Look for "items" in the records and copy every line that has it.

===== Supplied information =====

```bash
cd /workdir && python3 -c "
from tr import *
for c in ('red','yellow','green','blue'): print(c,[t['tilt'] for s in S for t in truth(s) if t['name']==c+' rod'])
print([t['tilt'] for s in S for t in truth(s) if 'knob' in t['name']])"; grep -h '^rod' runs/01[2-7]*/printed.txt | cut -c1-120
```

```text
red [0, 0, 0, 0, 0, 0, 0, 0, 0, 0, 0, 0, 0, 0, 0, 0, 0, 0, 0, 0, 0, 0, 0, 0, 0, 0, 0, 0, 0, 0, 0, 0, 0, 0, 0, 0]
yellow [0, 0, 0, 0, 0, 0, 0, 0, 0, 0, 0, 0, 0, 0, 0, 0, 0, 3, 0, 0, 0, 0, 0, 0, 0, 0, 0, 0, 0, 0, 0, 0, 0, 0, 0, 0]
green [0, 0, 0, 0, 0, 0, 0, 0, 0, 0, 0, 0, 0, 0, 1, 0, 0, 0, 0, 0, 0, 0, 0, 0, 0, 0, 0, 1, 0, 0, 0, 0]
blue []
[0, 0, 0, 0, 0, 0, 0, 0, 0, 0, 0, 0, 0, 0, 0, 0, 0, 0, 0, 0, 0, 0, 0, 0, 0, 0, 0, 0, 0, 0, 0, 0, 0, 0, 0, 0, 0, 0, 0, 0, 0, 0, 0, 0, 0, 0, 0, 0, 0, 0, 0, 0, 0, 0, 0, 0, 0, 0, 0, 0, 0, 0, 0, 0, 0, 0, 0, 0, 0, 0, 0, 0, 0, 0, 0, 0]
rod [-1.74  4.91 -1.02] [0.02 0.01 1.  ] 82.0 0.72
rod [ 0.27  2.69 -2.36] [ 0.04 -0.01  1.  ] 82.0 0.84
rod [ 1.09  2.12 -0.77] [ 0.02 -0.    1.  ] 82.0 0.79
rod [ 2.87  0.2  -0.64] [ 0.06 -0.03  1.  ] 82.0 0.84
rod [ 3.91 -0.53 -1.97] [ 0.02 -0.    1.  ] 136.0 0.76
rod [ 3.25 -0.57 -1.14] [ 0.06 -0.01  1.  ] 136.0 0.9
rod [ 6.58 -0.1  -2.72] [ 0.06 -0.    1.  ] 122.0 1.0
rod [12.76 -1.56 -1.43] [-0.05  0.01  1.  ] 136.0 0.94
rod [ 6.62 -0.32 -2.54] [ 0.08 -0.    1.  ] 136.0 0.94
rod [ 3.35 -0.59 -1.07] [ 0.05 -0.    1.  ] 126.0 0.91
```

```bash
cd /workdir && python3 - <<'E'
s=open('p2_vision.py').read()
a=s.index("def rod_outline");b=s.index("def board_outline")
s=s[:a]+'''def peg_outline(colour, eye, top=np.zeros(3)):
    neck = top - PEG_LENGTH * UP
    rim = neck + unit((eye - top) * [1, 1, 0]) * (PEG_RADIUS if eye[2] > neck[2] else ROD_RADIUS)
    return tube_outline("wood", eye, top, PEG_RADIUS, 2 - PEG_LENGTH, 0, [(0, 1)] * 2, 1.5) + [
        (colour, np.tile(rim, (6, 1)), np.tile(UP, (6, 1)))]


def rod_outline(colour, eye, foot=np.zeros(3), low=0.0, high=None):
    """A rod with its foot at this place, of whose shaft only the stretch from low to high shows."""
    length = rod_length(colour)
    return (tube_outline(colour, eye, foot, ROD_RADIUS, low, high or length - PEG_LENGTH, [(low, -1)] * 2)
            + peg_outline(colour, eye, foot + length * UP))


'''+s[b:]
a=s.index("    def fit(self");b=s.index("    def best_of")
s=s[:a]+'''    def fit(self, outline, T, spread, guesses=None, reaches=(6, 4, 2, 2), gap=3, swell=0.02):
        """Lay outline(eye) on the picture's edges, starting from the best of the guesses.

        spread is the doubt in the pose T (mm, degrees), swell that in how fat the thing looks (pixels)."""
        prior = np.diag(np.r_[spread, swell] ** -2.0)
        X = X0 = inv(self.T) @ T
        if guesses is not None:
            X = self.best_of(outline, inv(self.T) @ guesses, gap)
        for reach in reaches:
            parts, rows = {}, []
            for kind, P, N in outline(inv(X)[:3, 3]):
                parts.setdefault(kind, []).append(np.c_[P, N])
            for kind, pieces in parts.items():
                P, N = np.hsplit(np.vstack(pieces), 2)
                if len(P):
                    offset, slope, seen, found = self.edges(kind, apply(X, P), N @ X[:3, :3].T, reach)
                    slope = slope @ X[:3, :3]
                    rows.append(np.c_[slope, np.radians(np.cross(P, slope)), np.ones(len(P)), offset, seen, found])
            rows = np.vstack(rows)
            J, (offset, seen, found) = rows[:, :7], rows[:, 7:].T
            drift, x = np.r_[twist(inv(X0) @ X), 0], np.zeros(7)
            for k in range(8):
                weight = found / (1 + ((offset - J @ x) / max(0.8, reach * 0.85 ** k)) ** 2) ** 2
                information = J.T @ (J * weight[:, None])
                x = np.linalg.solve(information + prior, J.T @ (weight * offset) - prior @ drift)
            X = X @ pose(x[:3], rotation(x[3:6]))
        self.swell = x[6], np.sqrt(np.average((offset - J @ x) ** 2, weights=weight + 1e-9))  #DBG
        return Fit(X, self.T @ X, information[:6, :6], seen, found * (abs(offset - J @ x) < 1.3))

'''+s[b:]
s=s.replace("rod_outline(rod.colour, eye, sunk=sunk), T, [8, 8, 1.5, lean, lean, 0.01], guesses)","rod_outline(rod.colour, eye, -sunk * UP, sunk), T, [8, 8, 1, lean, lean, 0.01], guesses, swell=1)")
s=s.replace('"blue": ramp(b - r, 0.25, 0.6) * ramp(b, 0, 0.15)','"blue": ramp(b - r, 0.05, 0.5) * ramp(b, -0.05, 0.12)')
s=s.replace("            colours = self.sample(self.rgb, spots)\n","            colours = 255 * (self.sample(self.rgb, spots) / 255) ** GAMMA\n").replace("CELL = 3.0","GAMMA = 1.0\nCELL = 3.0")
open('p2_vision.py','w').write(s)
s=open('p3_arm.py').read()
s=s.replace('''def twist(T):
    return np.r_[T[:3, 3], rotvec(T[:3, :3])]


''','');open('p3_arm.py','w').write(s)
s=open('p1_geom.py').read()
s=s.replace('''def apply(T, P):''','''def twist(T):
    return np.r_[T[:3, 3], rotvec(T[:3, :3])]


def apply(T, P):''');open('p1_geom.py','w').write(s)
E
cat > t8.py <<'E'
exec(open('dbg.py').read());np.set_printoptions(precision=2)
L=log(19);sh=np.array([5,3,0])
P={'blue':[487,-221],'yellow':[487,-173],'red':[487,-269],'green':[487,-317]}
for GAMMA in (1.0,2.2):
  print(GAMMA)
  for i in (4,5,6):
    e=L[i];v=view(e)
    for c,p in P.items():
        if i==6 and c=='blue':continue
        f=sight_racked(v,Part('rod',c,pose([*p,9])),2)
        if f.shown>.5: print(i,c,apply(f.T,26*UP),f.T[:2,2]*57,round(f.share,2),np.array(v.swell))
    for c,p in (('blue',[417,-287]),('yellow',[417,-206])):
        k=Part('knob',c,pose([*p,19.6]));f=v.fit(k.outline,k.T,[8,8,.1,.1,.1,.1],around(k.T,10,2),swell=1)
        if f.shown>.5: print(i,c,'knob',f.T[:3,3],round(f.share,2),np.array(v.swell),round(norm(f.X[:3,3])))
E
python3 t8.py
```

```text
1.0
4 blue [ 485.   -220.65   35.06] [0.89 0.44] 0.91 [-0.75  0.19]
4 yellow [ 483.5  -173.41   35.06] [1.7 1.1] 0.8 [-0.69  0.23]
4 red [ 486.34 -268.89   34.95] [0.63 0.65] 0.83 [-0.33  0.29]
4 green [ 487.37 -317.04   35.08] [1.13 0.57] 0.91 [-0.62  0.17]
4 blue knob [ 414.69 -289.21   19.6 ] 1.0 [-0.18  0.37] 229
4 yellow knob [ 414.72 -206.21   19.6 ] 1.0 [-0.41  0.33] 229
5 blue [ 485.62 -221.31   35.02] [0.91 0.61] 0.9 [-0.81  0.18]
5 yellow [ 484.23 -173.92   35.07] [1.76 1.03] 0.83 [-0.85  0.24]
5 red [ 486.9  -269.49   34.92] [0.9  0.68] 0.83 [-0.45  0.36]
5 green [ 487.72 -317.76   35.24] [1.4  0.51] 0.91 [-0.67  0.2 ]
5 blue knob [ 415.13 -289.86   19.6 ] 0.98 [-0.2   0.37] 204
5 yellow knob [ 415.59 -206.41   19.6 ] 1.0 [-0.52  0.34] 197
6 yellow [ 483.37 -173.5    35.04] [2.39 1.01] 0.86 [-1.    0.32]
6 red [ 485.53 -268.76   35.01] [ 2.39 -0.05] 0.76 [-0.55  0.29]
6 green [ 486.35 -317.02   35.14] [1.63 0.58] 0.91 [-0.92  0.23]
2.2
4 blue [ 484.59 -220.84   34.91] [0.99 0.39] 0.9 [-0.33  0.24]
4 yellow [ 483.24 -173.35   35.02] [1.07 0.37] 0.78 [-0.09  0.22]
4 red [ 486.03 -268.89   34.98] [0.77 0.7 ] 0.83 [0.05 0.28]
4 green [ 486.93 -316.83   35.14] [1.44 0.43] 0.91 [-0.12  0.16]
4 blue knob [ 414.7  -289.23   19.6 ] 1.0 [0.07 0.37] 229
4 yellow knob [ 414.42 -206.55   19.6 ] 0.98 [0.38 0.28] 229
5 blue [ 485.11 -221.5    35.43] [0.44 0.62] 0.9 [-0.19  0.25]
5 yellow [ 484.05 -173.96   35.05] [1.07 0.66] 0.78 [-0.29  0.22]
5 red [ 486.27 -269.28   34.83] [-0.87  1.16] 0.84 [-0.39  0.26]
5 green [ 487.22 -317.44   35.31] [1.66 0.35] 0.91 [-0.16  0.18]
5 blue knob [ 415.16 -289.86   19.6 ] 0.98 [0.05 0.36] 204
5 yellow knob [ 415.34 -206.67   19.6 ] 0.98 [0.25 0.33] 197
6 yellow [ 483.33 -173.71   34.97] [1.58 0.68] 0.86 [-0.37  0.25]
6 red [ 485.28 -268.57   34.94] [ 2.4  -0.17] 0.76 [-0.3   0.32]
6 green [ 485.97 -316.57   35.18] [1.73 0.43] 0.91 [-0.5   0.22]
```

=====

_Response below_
            for kind, pieces in parts.items():
    for c,p in P.items():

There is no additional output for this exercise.